Stephens v. Hannibal & St. J. R. Co.

Citation9 S.W. 589,96 Mo. 207
CourtUnited States State Supreme Court of Missouri
Decision Date12 November 1888
PartiesSTEPHENS v. HANNIBAL & ST. J. R. CO.

Plaintiff, a section hand in defendant's employ, was directed by the foreman to get off the track on which they working, to make way for a train. He did so, but called the foreman's attention to some stones left on the track. The latter said, "It is time you were getting them off." Plaintiff understood this as an order, and, when the train was about 100 yards away, and rapidly approaching, attempted to remove them, when he was struck by the engine and injured.

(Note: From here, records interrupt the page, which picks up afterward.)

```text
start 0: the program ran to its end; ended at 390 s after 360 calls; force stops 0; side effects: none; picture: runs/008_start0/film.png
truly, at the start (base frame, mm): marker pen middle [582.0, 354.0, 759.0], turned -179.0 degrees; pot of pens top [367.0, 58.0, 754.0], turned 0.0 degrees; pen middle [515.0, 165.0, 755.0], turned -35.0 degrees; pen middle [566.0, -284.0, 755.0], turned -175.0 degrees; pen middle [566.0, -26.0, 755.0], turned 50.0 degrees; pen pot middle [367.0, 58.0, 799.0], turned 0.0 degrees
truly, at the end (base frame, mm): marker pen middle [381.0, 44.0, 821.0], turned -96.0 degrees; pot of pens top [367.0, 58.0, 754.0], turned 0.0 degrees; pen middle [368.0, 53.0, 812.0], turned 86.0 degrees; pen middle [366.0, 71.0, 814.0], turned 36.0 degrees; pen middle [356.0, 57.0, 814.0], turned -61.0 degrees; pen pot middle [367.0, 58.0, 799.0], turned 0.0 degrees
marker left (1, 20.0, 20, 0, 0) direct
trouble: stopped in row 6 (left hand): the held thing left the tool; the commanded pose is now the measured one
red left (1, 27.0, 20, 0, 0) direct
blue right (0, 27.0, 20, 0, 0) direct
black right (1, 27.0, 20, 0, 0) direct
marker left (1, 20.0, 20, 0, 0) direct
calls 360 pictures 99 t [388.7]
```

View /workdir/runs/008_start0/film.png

Held, that the evidence did not show that the danger was so open and obvious to plaintiff that he ought to have refused to obey the order, and that a demurrer to the evidence was properly overruled.

2. SAME — INSTRUCTIONS.

An instruction that if the jury found that to obey the order at the time and under the circumstances was extrahazardous, but did not plainly imperil plaintiff's life or limb, and that in obeying the order he was injured, without negligence on his part, etc., he was entitled to recover, furnishes the proper limit to plaintiff's right to recover.1

3. SAME — EVIDENCE — DAMAGES.

Plaintiff was asked by his attorney whether he was a married man, and, if so, how many children he had. The court, over objection, permitted him to answer, first saying to the jury that they must not consider the question or answer in fixing the amount of their verdict, should it be for plaintiff. The verdict was for $8,000. The court gave no specific instruction as to the measure of damages. Held, that the evidence was incompetent, and, in view of the result, it could not be said to be harmless.

Appeal from circuit court, Clay county; GEORGE W. DUNN, Judge.

Action for damages for personal injuries, brought by William D. Stephens against the Hannibal & St. Joseph Railroad Company. Verdict and judgment for plaintiff, and defendant appeals.

Strong & Mosman and Huston & Parrish, for appellant. Henry Smith, for respondent.

BLACK, J.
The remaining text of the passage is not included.